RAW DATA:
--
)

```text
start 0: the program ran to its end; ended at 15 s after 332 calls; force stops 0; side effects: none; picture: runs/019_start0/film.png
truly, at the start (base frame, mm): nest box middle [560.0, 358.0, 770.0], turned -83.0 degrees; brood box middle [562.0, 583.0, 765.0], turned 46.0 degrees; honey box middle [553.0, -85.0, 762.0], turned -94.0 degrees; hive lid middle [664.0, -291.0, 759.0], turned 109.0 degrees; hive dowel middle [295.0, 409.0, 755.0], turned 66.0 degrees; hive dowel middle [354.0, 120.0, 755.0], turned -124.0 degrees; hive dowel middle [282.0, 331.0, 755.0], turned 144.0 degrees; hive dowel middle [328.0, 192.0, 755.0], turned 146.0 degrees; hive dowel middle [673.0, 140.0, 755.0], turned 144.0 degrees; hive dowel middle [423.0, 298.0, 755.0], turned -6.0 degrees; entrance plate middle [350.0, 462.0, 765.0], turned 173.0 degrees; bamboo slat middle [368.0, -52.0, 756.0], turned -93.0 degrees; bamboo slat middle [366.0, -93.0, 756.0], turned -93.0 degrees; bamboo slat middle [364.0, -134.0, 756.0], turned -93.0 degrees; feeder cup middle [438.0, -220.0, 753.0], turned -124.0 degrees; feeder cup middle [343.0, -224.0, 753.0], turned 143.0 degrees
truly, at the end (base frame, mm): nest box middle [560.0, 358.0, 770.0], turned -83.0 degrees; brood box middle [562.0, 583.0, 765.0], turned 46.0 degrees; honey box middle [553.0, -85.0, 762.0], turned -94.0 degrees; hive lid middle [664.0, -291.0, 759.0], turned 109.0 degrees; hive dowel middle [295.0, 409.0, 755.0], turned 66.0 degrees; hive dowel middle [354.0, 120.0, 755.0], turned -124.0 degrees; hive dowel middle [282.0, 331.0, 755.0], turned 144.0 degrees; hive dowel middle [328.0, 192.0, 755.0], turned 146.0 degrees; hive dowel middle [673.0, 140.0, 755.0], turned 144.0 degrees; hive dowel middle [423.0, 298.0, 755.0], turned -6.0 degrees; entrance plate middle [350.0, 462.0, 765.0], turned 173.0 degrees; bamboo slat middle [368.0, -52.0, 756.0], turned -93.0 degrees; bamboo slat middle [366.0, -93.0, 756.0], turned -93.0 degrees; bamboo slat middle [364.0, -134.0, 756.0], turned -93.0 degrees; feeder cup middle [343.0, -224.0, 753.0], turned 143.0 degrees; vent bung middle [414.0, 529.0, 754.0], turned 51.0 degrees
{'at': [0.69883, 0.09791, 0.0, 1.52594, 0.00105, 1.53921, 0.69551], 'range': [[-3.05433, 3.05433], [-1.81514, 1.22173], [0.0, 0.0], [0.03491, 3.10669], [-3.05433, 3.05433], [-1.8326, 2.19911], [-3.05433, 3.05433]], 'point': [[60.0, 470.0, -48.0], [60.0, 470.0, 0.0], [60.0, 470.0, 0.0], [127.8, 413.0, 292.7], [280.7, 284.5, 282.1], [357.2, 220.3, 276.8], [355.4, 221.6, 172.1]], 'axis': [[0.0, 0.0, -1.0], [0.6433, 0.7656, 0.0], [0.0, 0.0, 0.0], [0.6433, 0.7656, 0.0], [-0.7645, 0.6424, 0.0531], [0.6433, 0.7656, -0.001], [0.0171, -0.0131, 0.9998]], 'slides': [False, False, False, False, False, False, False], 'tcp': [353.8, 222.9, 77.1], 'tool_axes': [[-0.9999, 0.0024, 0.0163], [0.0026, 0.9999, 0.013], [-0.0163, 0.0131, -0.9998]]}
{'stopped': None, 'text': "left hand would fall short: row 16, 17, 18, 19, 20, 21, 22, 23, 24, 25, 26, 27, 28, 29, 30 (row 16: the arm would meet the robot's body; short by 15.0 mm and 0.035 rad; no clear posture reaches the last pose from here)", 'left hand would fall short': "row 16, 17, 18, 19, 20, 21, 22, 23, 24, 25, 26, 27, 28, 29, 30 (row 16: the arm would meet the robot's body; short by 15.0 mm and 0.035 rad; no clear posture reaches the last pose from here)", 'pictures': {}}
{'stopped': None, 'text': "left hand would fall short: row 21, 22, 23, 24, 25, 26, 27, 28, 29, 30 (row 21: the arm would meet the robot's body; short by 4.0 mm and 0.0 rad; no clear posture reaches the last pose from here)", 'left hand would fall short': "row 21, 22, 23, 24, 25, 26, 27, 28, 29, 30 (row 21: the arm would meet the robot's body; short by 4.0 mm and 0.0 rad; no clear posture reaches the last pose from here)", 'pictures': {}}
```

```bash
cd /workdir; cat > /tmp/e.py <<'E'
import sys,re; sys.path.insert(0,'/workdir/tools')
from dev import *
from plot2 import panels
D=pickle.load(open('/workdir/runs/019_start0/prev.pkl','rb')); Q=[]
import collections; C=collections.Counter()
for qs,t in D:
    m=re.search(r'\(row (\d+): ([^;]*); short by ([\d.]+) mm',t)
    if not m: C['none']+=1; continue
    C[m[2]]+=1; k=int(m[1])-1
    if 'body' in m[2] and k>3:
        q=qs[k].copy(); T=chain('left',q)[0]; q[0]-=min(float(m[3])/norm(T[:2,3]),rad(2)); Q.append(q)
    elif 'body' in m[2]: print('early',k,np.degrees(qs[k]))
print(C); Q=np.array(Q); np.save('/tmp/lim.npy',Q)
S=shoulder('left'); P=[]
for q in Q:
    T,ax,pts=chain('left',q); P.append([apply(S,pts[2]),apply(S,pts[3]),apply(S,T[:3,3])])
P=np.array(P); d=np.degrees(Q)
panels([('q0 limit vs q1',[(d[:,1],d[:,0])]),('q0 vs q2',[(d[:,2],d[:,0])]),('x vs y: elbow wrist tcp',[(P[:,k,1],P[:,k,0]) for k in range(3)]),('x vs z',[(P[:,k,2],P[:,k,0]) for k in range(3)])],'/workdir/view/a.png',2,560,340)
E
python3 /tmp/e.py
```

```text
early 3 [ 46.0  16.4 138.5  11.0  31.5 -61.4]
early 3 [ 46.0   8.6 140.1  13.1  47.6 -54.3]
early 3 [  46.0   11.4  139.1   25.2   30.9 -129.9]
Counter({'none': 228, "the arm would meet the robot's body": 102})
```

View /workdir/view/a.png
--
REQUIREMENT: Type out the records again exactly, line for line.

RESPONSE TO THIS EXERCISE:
)

```text
start 0: the program ran to its end; ended at 15 s after 332 calls; force stops 0; side effects: none; picture: runs/019_start0/film.png
truly, at the start (base frame, mm): nest box middle [560.0, 358.0, 770.0], turned -83.0 degrees; brood box middle [562.0, 583.0, 765.0], turned 46.0 degrees; honey box middle [553.0, -85.0, 762.0], turned -94.0 degrees; hive lid middle [664.0, -291.0, 759.0], turned 109.0 degrees; hive dowel middle [295.0, 409.0, 755.0], turned 66.0 degrees; hive dowel middle [354.0, 120.0, 755.0], turned -124.0 degrees; hive dowel middle [282.0, 331.0, 755.0], turned 144.0 degrees; hive dowel middle [328.0, 192.0, 755.0], turned 146.0 degrees; hive dowel middle [673.0, 140.0, 755.0], turned 144.0 degrees; hive dowel middle [423.0, 298.0, 755.0], turned -6.0 degrees; entrance plate middle [350.0, 462.0, 765.0], turned 173.0 degrees; bamboo slat middle [368.0, -52.0, 756.0], turned -93.0 degrees; bamboo slat middle [366.0, -93.0, 756.0], turned -93.0 degrees; bamboo slat middle [364.0, -134.0, 756.0], turned -93.0 degrees; feeder cup middle [438.0, -220.0, 753.0], turned -124.0 degrees; feeder cup middle [343.0, -224.0, 753.0], turned 143.0 degrees
truly, at the end (base frame, mm): nest box middle [560.0, 358.0, 770.0], turned -83.0 degrees; brood box middle [562.0, 583.0, 765.0], turned 46.0 degrees; honey box middle [553.0, -85.0, 762.0], turned -94.0 degrees; hive lid middle [664.0, -291.0, 759.0], turned 109.0 degrees; hive dowel middle [295.0, 409.0, 755.0], turned 66.0 degrees; hive dowel middle [354.0, 120.0, 755.0], turned -124.0 degrees; hive dowel middle [282.0, 331.0, 755.0], turned 144.0 degrees; hive dowel middle [328.0, 192.0, 755.0], turned 146.0 degrees; hive dowel middle [673.0, 140.0, 755.0], turned 144.0 degrees; hive dowel middle [423.0, 298.0, 755.0], turned -6.0 degrees; entrance plate middle [350.0, 462.0, 765.0], turned 173.0 degrees; bamboo slat middle [368.0, -52.0, 756.0], turned -93.0 degrees; bamboo slat middle [366.0, -93.0, 756.0], turned -93.0 degrees; bamboo slat middle [364.0, -134.0, 756.0], turned -93.0 degrees; feeder cup middle [343.0, -224.0, 753.0], turned 143.0 degrees; vent bung middle [414.0, 529.0, 754.0], turned 51.0 degrees
{'at': [0.69883, 0.09791, 0.0, 1.52594, 0.00105, 1.53921, 0.69551], 'range': [[-3.05433, 3.05433], [-1.81514, 1.22173], [0.0, 0.0], [0.03491, 3.10669], [-3.05433, 3.05433], [-1.8326, 2.19911], [-3.05433, 3.05433]], 'point': [[60.0, 470.0, -48.0], [60.0, 470.0, 0.0], [60.0, 470.0, 0.0], [127.8, 413.0, 292.7], [280.7, 284.5, 282.1], [357.2, 220.3, 276.8], [355.4, 221.6, 172.1]], 'axis': [[0.0, 0.0, -1.0], [0.6433, 0.7656, 0.0], [0.0, 0.0, 0.0], [0.6433, 0.7656, 0.0], [-0.7645, 0.6424, 0.0531], [0.6433, 0.7656, -0.001], [0.0171, -0.0131, 0.9998]], 'slides': [False, False, False, False, False, False, False], 'tcp': [353.8, 222.9, 77.1], 'tool_axes': [[-0.9999, 0.0024, 0.0163], [0.0026, 0.9999, 0.013], [-0.0163, 0.0131, -0.9998]]}
{'stopped': None, 'text': "left hand would fall short: row 16, 17, 18, 19, 20, 21, 22, 23, 24, 25, 26, 27, 28, 29, 30 (row 16: the arm would meet the robot's body; short by 15.0 mm and 0.035 rad; no clear posture reaches the last pose from here)", 'left hand would fall short': "row 16, 17, 18, 19, 20, 21, 22, 23, 24, 25, 26, 27, 28, 29, 30 (row 16: the arm would meet the robot's body; short by 15.0 mm and 0.035 rad; no clear posture reaches the last pose from here)", 'pictures': {}}
{'stopped': None, 'text': "left hand would fall short: row 21, 22, 23, 24, 25, 26, 27, 28, 29, 30 (row 21: the arm would meet the robot's body; short by 4.0 mm and 0.0 rad; no clear posture reaches the last pose from here)", 'left hand would fall short': "row 21, 22, 23, 24, 25, 26, 27, 28, 29, 30 (row 21: the arm would meet the robot's body; short by 4.0 mm and 0.0 rad; no clear posture reaches the last pose from here)", 'pictures': {}}
```

```bash
cd /workdir; cat > /tmp/e.py <<'E'
import sys,re; sys.path.insert(0,'/workdir/tools')
from dev import *
from plot2 import panels
D=pickle.load(open('/workdir/runs/019_start0/prev.pkl','rb')); Q=[]
import collections; C=collections.Counter()
for qs,t in D:
    m=re.search(r'\(row (\d+): ([^;]*); short by ([\d.]+) mm',t)
    if not m: C['none']+=1; continue
    C[m[2]]+=1; k=int(m[1])-1
    if 'body' in m[2] and k>3:
        q=qs[k].copy(); T=chain('left',q)[0]; q[0]-=min(float(m[3])/norm(T[:2,3]),rad(2)); Q.append(q)
    elif 'body' in m[2]: print('early',k,np.degrees(qs[k]))
print(C); Q=np.array(Q); np.save('/tmp/lim.npy',Q)
S=shoulder('left'); P=[]
for q in Q:
    T,ax,pts=chain('left',q); P.append([apply(S,pts[2]),apply(S,pts[3]),apply(S,T[:3,3])])
P=np.array(P); d=np.degrees(Q)
panels([('q0 limit vs q1',[(d[:,1],d[:,0])]),('q0 vs q2',[(d[:,2],d[:,0])]),('x vs y: elbow wrist tcp',[(P[:,k,1],P[:,k,0]) for k in range(3)]),('x vs z',[(P[:,k,2],P[:,k,0]) for k in range(3)])],'/workdir/view/a.png',2,560,340)
E
python3 /tmp/e.py
```

```text
early 3 [ 46.0  16.4 138.5  11.0  31.5 -61.4]
early 3 [ 46.0   8.6 140.1  13.1  47.6 -54.3]
early 3 [  46.0   11.4  139.1   25.2   30.9 -129.9]
Counter({'none': 228, "the arm would meet the robot's body": 102})
```

View /workdir/view/a.png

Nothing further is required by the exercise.